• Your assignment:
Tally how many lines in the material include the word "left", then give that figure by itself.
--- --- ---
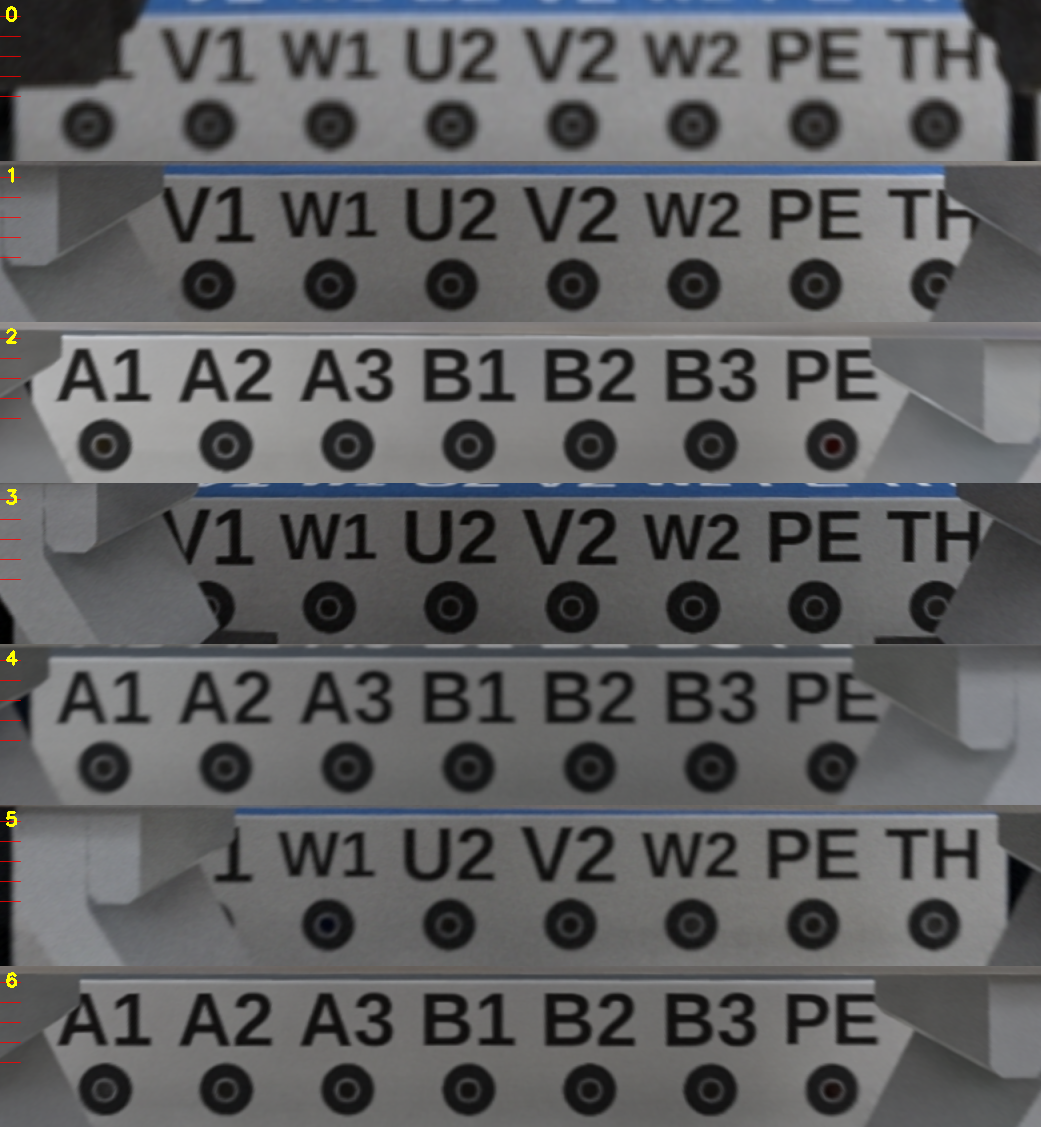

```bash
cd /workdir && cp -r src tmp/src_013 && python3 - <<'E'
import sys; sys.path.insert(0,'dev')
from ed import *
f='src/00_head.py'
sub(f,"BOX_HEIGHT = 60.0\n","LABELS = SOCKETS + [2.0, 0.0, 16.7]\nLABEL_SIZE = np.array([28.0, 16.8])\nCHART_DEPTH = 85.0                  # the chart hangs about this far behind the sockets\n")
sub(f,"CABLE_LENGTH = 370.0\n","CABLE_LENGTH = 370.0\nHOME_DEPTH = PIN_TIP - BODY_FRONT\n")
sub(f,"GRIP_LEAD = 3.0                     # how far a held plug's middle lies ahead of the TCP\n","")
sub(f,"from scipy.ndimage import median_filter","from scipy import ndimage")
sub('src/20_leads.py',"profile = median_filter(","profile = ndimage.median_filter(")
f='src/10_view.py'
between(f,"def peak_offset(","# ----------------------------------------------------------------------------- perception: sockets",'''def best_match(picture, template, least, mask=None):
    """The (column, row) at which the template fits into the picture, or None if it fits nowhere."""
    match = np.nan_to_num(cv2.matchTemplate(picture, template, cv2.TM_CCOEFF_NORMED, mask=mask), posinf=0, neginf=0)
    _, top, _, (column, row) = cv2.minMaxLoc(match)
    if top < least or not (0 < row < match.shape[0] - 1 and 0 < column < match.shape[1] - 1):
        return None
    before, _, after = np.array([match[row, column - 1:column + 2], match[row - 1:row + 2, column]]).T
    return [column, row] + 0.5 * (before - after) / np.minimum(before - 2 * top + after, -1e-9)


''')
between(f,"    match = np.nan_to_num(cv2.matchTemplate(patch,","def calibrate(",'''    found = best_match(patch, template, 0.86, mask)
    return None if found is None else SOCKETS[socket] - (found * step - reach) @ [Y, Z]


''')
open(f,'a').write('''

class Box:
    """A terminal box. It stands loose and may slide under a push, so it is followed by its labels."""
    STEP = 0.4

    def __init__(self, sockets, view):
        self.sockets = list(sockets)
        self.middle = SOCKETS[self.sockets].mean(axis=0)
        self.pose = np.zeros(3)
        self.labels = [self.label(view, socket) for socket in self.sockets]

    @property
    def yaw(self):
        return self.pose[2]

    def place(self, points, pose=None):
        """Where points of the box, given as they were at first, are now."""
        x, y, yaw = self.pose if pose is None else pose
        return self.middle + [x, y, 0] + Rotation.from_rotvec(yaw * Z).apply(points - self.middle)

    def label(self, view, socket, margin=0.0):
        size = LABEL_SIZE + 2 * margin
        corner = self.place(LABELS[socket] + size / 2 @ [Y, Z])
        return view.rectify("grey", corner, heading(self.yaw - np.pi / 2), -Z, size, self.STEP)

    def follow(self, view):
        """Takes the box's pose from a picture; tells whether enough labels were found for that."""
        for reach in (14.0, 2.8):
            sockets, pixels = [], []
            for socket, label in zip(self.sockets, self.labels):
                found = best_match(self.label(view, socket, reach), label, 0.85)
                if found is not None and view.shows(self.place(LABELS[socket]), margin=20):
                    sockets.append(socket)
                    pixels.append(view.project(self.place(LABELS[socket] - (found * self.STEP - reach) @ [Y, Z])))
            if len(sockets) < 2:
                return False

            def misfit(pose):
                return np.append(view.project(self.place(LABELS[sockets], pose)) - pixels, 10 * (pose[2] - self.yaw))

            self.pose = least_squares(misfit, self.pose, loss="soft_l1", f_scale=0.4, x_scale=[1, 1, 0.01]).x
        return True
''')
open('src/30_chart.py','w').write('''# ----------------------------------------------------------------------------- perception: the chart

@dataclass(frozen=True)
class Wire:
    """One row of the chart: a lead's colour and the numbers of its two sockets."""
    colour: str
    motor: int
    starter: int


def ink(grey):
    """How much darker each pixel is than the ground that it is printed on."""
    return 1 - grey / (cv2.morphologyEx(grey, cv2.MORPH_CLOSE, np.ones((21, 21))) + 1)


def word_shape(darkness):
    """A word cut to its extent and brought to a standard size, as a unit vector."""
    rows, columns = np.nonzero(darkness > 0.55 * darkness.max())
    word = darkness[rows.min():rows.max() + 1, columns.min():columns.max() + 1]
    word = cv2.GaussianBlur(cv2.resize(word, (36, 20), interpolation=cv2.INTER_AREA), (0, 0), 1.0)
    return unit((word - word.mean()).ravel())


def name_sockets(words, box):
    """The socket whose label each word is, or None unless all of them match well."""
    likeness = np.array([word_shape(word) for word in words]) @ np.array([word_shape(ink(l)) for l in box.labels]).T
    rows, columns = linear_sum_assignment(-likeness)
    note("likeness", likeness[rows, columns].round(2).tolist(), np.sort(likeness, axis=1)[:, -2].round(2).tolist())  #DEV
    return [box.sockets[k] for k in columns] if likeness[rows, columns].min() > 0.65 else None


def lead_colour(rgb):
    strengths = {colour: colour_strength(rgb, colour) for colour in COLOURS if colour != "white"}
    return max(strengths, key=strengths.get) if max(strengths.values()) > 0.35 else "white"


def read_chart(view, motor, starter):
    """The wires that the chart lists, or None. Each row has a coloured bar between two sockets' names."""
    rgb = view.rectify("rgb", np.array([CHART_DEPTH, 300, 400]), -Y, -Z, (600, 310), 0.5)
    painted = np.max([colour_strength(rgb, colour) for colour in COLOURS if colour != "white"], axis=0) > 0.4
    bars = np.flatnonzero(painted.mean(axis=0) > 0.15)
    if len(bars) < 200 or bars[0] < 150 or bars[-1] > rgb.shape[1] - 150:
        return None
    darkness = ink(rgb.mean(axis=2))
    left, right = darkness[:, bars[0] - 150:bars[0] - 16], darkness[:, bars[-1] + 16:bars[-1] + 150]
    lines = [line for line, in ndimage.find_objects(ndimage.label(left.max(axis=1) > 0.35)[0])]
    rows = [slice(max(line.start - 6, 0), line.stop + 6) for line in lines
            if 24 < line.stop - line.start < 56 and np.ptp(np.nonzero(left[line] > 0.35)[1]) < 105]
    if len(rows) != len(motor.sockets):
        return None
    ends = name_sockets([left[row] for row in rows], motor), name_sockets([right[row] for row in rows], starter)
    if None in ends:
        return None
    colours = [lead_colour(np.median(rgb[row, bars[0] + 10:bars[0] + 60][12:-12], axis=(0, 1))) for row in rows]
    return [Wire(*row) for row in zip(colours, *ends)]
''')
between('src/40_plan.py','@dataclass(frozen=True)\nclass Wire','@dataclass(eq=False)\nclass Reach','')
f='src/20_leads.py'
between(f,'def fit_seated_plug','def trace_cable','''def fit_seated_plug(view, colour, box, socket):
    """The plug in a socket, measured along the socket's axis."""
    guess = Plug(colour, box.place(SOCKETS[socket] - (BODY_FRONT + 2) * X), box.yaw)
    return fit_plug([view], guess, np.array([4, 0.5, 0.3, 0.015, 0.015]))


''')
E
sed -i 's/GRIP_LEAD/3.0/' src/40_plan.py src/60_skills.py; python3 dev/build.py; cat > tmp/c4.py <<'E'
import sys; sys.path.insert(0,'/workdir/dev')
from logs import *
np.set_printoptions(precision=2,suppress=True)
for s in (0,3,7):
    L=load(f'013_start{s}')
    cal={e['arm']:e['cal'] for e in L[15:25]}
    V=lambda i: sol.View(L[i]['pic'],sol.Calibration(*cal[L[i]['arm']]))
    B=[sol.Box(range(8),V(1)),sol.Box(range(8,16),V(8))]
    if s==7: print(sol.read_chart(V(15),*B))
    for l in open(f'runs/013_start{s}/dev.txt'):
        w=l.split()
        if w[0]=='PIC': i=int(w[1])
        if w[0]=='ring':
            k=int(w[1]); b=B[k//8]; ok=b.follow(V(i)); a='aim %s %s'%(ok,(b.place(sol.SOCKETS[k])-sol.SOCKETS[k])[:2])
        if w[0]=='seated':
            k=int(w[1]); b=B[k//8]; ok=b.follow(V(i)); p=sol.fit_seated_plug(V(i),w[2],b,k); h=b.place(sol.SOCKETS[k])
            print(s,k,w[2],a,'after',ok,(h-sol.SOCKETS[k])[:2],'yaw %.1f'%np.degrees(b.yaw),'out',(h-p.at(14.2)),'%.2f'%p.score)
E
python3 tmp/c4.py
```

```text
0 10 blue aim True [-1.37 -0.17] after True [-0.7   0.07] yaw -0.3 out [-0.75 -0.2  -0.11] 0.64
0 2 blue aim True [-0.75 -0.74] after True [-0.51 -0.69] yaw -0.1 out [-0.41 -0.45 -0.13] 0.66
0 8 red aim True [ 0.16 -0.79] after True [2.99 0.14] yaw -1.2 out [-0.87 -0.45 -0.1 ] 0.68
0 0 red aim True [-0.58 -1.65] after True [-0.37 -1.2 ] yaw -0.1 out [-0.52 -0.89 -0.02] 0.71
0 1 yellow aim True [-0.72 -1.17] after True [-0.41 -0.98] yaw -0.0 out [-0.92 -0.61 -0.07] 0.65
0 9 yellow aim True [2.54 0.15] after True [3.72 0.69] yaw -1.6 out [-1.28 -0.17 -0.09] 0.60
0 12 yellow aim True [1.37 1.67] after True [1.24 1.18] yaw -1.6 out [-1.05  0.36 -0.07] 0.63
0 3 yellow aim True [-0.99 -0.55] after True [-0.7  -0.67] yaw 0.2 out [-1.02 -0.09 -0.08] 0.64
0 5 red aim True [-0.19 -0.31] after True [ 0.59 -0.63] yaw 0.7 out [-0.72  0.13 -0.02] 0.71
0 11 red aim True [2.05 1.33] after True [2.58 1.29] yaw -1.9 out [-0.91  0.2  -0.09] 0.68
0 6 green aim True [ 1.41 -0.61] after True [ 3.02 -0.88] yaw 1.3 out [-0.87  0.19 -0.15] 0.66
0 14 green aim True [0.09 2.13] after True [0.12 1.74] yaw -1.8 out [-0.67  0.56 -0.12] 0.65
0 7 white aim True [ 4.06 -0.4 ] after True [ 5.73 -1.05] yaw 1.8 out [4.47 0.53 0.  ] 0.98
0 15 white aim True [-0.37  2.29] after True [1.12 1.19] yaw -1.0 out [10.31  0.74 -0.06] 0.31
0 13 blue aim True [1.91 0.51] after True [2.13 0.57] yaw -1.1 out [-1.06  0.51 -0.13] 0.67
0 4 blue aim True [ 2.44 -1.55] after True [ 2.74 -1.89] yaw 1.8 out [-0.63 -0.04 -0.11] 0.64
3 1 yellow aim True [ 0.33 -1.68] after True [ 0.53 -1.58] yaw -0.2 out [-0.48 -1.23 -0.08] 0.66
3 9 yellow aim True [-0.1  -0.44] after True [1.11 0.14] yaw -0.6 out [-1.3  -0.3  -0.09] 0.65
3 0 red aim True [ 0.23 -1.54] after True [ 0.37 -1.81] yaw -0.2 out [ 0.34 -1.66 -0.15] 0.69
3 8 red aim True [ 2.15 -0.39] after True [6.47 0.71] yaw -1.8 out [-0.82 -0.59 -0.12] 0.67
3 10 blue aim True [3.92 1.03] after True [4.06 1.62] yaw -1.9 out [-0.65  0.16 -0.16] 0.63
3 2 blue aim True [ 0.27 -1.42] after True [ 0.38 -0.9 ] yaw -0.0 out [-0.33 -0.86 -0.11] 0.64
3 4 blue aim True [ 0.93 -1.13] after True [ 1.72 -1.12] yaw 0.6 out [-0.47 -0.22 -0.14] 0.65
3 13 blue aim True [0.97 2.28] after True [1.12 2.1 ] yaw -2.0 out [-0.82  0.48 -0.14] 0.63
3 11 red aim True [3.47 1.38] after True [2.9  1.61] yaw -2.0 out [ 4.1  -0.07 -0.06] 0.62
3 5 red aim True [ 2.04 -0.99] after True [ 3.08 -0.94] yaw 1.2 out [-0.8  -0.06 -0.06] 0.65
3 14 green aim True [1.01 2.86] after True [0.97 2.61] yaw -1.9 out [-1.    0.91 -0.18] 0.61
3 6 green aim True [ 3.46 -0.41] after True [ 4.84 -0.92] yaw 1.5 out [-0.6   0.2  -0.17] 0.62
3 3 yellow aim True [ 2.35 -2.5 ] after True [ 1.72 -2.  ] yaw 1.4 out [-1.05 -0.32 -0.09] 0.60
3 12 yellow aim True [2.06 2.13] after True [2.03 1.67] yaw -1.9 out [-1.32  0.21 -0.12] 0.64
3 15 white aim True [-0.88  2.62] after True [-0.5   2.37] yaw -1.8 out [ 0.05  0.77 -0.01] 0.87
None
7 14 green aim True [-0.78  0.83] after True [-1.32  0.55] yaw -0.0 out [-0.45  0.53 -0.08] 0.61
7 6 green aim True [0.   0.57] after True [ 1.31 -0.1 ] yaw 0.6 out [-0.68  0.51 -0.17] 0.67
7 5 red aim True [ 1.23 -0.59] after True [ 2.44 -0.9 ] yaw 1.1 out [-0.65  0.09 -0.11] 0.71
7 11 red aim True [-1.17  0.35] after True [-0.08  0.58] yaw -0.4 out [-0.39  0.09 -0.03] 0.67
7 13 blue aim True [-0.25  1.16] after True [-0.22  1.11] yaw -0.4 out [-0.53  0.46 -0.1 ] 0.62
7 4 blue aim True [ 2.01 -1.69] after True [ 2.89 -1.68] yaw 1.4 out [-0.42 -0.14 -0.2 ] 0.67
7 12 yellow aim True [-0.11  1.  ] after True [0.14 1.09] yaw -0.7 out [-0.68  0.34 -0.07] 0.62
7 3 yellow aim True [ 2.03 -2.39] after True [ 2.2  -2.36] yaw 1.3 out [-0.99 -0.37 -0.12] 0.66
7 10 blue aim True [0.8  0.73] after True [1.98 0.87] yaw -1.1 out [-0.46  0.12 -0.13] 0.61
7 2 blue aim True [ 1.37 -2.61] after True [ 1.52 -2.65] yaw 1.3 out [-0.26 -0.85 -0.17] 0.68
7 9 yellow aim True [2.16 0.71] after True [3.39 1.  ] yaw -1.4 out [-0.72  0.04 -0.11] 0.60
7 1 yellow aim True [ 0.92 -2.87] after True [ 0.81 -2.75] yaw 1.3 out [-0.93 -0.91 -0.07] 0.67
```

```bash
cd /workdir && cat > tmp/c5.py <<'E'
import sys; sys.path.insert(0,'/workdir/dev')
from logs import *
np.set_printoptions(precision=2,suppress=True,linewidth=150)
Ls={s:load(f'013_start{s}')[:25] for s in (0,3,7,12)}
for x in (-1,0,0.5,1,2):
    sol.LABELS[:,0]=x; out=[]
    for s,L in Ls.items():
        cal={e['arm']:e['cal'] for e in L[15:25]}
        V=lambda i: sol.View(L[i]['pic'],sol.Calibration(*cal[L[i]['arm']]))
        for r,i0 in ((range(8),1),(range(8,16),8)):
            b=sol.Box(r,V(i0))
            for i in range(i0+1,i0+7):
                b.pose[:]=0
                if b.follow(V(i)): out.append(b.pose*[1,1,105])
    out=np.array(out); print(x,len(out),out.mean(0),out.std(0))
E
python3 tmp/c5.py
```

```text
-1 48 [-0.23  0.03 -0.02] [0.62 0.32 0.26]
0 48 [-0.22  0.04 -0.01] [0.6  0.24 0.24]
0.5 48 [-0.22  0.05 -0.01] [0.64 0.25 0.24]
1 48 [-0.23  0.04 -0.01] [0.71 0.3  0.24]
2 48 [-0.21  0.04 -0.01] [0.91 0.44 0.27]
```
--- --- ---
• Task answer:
4